A repressão do Estado espanhol às lutas sociais chegou a níveis próprios de regimes autoritários. Por isso, a colaboração e organização entre tod@s e a demonstração de solidariedade são mais necessárias que nunca.

No estado espanhol, durante os últimos anos, a repressão aos movimentos sociais passou de multar as pessoas por participar em protestos sociais, a meter-las em prisão pelo mesmo motivo. Tudo num contexto de precariedade e recortes para a população, e umas reformas legislativas do governo orientadas a terminar com a luta social (a lei de Segurança Cidadã, a reforma do Código Penal, a Lei de taxas Judiciais, etc.).

E não o podemos permitir.

Fazemos uma chamada para que saiamos em todas as cidades no dia 28 de Junho em protesto contra esta situação de repressão e injustiça. Em muitas cidades estamo-nos a organizar para responder a esta situação de forma pontual, mas agora mais que nunca é imprescindível que nos juntemos nesta luta, porque a repressão é comum a todos e também será a nossa frente. Unamos nosso caso particular aos demais para que sejamos mais fortes esse dia.

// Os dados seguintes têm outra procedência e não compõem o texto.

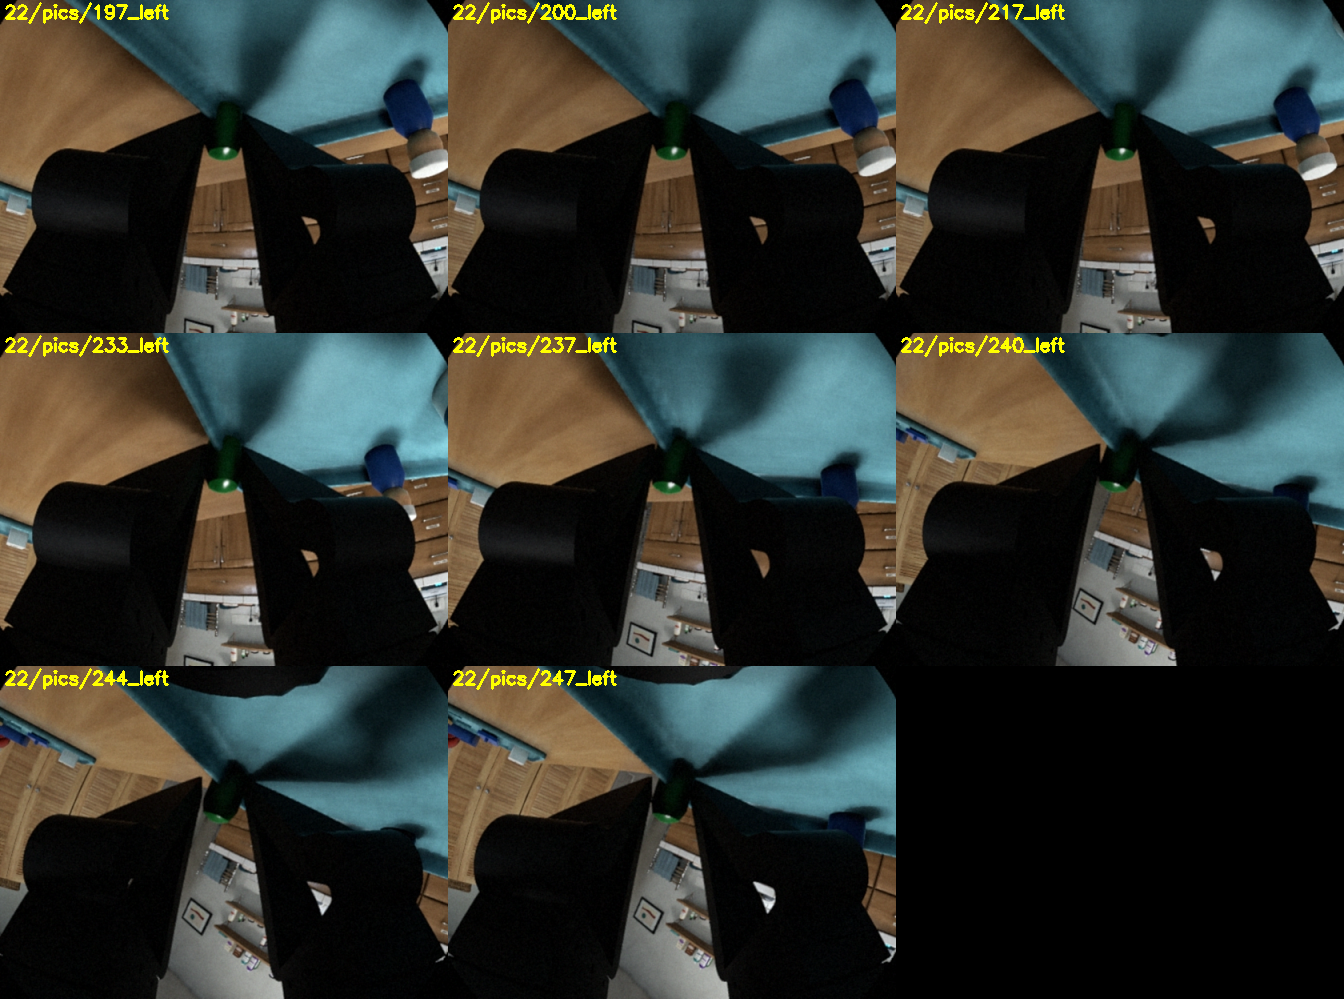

Em Granada são Carlos e Carmen quem entrarão em prisão por participar num piquete informativo do 15 de Maio; na Galiza, Ana e Tamara ou Serafim e Carlos encontram-se na mesma situação; igualmente Koldo em La Rioja e muitas outras pessoas nos vários territórios do Estado. E não nos esqueçamos dos companheiros que estão em prisão preventiva, sem ter sido julgados, como Miguel e Isma em Madrid, ou Sergi em Barcelona (recentemente preso na sequência dos protestos de Barcelona contra o despejo de Can Vies). Por todas estas pessoas, saiamos esse dia.

A nível internacional, convocamo-vos para a mobilização em frente às embaixadas e consulados espanhóis, para que se oiça em todos os sítios a nossa repulsa contra a repressão do Estado espanhol aos movimentos sociais.

No grupo Stop Represión Granada, elaborámos já um manifesto e um cartaz para não vos sobrecarregarmos com trabalho e para que tudo seja mais rápido e eficaz (manifesto que colamos a continuação). Se bem que, claro, em cada local são livres de decidir o que levar.

Para saber que cidades apoiam, pedimos que enviem ao correio do grupo - stoprepresion.acampadagranada@gmail.com - uma mensagem com o assunto “APOYO MOVILIZACIÓN 28 J”, para que possamos elaborar um documento com todas as cidades que apoiam e poder ir atualizando-o. (No cartaz seguinte poden-se ver as cidades onde hai convocatorias confirmadas ata agora)


MANIFESTO

A REPRESSÃO NAO PODERÁ PARAR A NOSSA VONTADE DE LUTAR!

A LUTA SOCIAL NÃO É UM DELITO

CONTRA A REPRESSÃO, SOLIDARIEDADE INTERNACIONAL!!!

PEL@S NOSS@S COMPANHEIR@S DETID@S, ACUSAD@S E APRISIONAD@S.


Tod@s sabemos que estamos num momento de crise, se bem que muit@s de nós já o estávamos antes - que não se esqueça que a igualdade entre classes nunca foi real.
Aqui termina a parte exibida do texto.